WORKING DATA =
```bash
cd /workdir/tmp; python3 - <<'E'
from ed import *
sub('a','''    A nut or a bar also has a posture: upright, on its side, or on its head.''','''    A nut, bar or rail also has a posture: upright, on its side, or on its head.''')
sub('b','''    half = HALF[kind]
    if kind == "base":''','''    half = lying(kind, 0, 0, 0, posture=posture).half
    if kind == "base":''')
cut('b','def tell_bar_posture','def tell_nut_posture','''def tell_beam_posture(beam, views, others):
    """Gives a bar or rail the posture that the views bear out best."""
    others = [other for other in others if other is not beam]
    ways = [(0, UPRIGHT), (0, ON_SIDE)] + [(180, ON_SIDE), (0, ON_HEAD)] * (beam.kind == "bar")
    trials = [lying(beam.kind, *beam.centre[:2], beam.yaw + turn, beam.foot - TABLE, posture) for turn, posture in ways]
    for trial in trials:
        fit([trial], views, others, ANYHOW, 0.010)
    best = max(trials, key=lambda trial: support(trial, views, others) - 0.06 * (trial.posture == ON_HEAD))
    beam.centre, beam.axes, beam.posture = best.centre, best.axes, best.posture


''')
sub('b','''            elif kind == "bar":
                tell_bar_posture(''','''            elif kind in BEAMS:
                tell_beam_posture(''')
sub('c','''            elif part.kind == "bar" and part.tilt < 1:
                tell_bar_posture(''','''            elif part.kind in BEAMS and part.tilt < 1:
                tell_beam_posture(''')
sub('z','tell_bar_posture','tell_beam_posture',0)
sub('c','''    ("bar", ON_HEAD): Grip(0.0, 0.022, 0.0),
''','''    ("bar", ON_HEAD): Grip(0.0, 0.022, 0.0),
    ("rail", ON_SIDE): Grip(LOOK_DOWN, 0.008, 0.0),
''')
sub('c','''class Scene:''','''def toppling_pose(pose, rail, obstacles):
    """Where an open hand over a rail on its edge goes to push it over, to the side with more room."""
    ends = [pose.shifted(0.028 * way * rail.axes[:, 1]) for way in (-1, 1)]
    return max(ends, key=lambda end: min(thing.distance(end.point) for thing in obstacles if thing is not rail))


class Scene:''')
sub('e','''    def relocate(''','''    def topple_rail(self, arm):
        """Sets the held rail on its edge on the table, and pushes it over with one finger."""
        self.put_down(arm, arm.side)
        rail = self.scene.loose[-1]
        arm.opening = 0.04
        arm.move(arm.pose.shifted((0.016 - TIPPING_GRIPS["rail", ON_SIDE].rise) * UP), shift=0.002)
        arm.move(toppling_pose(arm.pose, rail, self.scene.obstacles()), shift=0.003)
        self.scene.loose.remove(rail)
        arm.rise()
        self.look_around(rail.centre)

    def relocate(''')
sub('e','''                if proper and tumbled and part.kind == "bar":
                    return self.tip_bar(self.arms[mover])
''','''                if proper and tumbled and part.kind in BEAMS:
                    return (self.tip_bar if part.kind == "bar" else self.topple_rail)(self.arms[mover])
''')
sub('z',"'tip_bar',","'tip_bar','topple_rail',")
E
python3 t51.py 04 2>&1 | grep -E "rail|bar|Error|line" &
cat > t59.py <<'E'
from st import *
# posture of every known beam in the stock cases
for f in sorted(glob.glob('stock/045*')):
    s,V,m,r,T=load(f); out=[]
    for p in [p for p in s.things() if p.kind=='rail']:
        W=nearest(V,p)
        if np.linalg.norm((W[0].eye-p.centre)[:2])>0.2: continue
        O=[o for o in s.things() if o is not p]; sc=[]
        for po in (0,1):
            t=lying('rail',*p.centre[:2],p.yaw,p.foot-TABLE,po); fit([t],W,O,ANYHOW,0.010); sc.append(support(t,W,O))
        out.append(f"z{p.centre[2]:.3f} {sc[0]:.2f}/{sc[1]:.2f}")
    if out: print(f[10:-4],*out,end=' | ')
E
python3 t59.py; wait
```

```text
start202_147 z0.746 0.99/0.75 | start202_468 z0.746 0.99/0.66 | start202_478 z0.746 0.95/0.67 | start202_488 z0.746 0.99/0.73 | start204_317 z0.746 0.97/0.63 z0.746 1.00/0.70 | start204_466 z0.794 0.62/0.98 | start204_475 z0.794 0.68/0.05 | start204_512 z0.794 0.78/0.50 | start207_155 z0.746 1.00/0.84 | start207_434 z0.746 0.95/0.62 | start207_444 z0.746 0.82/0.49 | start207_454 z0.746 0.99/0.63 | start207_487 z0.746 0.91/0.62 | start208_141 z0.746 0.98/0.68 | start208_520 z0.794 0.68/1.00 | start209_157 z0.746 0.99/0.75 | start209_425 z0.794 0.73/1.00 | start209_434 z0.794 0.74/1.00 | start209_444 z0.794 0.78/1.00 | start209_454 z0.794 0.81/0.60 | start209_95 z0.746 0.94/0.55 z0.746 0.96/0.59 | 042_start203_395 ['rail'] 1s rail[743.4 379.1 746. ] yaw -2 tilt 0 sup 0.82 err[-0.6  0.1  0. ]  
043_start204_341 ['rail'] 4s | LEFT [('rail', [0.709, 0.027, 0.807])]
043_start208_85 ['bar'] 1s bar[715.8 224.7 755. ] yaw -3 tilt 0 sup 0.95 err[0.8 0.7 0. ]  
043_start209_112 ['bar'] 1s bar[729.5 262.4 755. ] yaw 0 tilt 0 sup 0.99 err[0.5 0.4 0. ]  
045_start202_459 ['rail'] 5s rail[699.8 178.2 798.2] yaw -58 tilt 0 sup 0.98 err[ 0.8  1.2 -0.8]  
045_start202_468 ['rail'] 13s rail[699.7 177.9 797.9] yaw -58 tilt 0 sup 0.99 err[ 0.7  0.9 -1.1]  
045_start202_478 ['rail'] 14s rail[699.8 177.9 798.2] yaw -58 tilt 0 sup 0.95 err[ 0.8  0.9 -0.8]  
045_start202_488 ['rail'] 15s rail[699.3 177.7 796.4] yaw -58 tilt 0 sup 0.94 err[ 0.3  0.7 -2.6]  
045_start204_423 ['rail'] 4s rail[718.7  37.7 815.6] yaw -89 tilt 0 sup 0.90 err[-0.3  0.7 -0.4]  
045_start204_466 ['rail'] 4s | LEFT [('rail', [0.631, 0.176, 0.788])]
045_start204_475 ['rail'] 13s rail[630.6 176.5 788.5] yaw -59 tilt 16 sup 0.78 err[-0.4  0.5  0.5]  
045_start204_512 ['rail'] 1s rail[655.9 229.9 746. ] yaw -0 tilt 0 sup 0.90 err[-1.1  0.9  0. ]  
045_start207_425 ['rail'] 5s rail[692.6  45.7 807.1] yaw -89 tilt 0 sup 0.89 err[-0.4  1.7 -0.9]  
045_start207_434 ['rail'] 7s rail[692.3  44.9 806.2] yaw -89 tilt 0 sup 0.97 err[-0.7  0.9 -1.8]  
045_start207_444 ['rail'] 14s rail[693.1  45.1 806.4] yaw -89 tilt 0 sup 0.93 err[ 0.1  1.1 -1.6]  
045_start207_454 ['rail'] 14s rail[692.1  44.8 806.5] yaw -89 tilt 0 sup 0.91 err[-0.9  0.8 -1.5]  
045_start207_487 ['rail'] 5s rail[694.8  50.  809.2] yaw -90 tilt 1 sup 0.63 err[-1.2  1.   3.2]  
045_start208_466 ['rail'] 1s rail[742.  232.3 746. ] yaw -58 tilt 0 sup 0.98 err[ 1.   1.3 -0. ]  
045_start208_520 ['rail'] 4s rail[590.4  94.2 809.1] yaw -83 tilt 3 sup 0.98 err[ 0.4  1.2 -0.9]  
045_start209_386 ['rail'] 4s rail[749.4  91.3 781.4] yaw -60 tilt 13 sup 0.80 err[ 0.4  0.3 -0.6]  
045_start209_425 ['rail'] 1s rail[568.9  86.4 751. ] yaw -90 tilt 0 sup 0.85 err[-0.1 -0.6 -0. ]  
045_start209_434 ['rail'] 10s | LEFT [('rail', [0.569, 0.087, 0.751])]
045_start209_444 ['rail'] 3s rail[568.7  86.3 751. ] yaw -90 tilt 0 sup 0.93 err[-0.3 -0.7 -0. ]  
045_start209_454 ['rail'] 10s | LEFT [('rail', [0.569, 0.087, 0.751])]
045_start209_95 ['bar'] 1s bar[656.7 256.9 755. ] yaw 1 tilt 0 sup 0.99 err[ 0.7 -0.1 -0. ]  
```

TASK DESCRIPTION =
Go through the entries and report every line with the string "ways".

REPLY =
    ways = [(0, UPRIGHT), (0, ON_SIDE)] + [(180, ON_SIDE), (0, ON_HEAD)] * (beam.kind == "bar")
    trials = [lying(beam.kind, *beam.centre[:2], beam.yaw + turn, beam.foot - TABLE, posture) for turn, posture in ways]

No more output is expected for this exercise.